Le principal problème au Togo c’est le découpage électoral. Le Nord est surreprésenté par rapport au Sud. Certains députés du Nord sont même élus avec huit fois moins d’électeurs que les députés de Lomé. Est-ce que cette forte disparité ne commence pas à être corrigée ?
Pas du tout, mais c’était sur ce sujet que les négociations avaient commencé. Et ça n’a pas abouti, puisque quand vous parlez de huit, il faut multiplier par dix. Il y a des députés dans le Nord qui sont élus avec 10 000 voix. Et quelques-uns à Lomé doivent être élus avec plus de 100 000 voix. On ne peut pas appeler ça une élection transparente et équitable.

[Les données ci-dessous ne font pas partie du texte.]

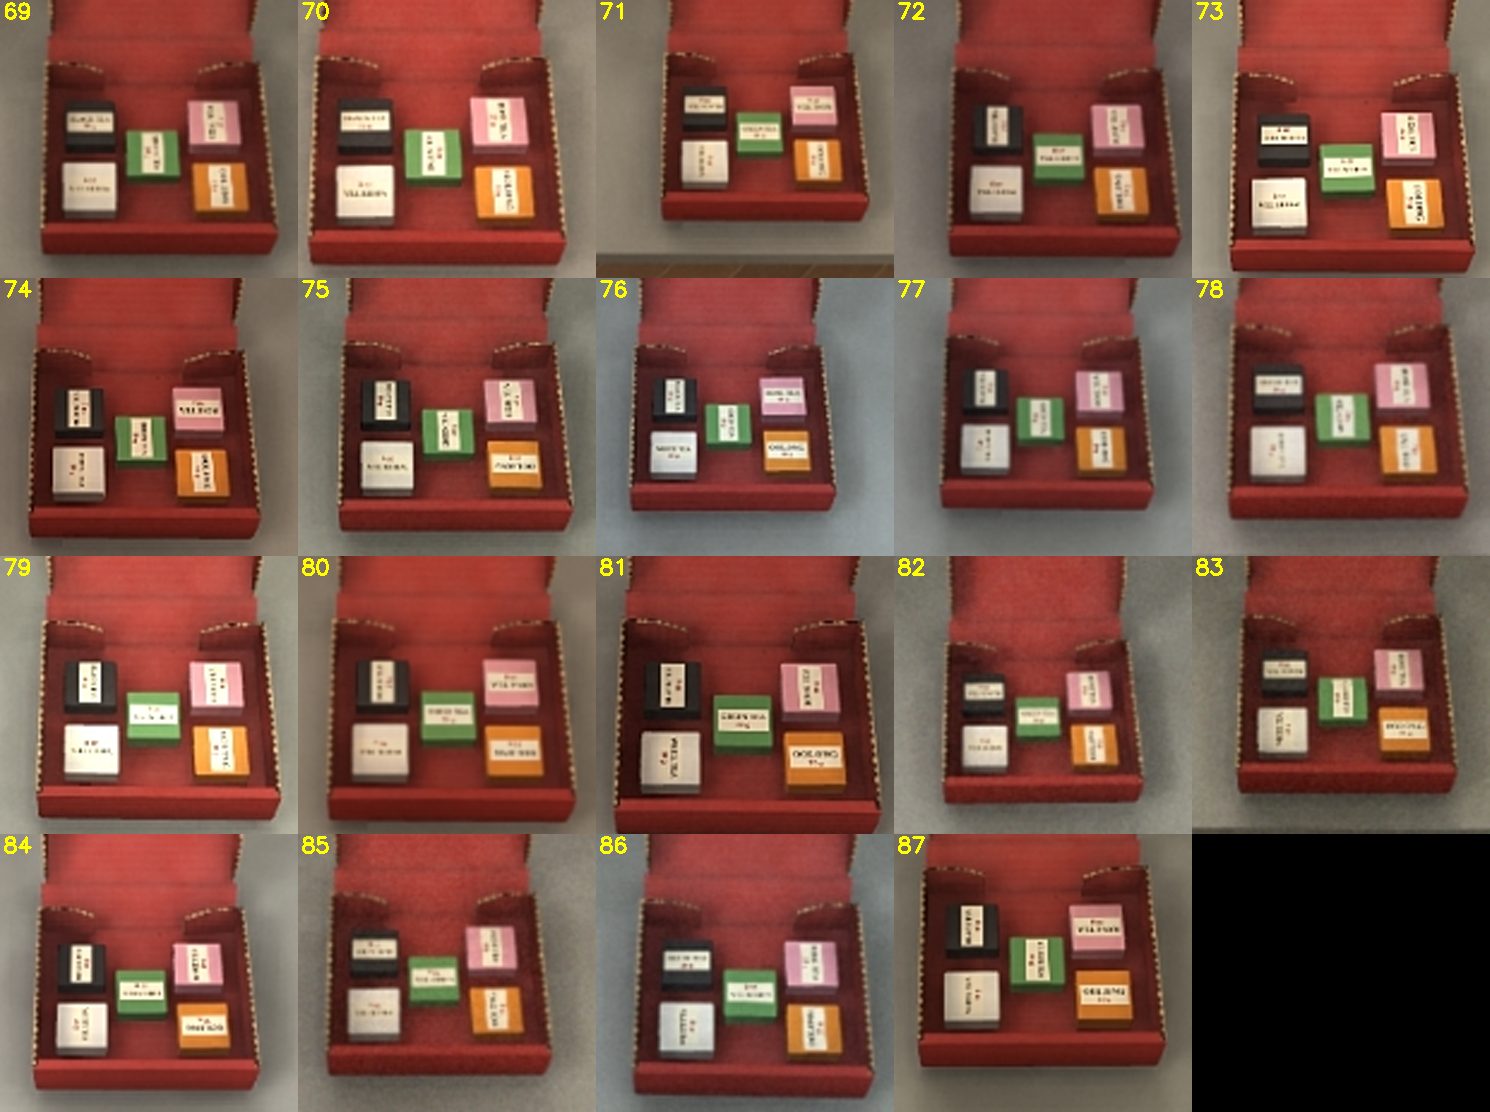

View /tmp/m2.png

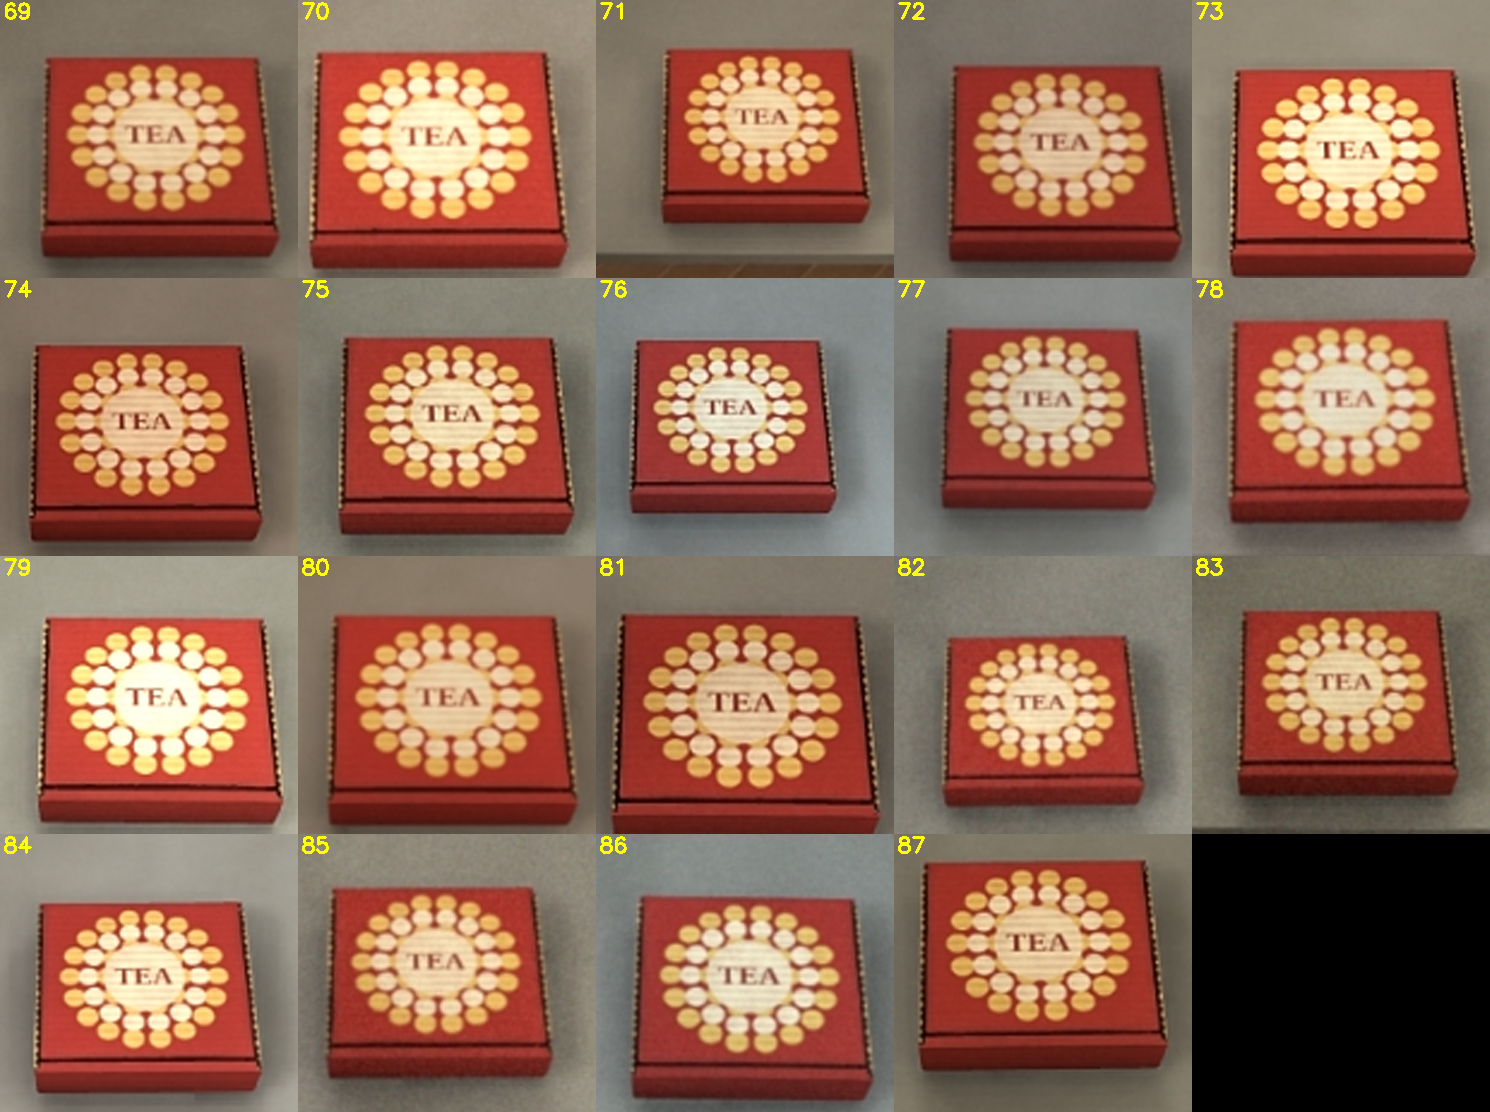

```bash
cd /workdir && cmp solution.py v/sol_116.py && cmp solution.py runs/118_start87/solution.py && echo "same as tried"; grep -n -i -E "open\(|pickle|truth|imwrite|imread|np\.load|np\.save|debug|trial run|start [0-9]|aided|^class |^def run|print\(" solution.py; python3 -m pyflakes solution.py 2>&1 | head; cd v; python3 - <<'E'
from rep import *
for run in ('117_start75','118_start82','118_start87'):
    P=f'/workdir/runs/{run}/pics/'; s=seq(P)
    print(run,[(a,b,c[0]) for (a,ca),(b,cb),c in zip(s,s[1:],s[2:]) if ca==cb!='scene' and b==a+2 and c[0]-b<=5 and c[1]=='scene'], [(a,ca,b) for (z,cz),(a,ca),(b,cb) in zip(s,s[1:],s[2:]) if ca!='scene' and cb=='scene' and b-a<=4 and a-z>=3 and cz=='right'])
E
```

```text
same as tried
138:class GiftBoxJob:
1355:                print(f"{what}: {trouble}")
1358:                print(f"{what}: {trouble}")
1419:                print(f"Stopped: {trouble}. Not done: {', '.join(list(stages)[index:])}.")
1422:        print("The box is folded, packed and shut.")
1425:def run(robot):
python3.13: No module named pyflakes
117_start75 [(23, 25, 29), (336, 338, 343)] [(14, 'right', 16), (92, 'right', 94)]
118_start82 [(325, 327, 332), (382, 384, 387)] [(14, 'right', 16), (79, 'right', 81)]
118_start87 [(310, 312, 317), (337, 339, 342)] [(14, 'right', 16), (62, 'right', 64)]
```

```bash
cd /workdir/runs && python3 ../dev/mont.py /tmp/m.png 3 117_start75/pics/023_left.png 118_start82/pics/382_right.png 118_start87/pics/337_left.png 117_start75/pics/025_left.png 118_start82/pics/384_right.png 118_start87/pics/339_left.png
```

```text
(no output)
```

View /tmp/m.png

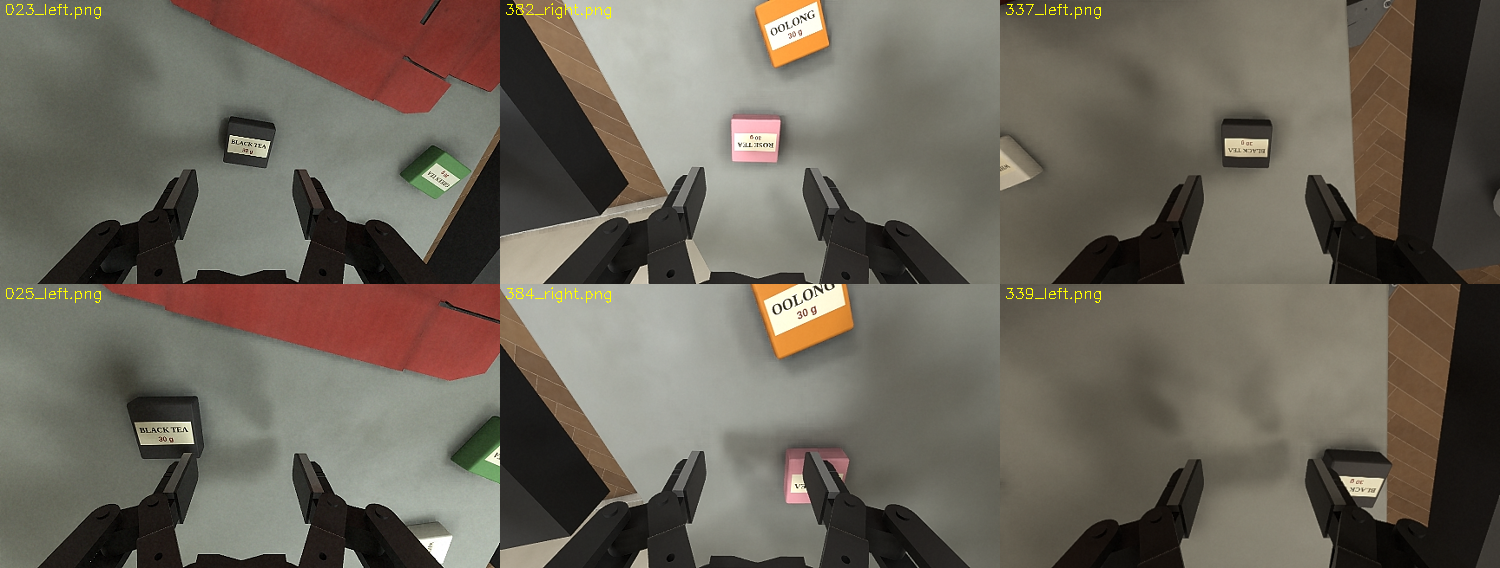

De son vivant, le regretté Siradou Diallo, opposant guinéen, avait coutume de dire : « S’il faut boycotter une élection, mieux vaut choisir la présidentielle. Quand on boycotte des législatives on se prive de plusieurs dizaines de sièges de députés pendant plusieurs années et on est les premiers pénalisés ». Partagez-vous cette vision ?
Ce n’est pas faux. J’ai toujours dit qu’il fallait aller contester le pouvoir, non pas toujours dans la rue, mais aussi au Parlement. Mais vous avez vu ce pouvoir ? Quand même l’opposition a des députés, c’est le RPT qui les vire. Ils décident qu’il y en a neuf qui doivent partir. Comme ça, on ne sait pas pourquoi. Allez, on chasse neuf députés ! Non, mais vous avez déjà vu ça dans quel pays ? Il faut, parfois, savoir boycotter une élection pour amener le pouvoir à davantage de négociation, davantage de transparence.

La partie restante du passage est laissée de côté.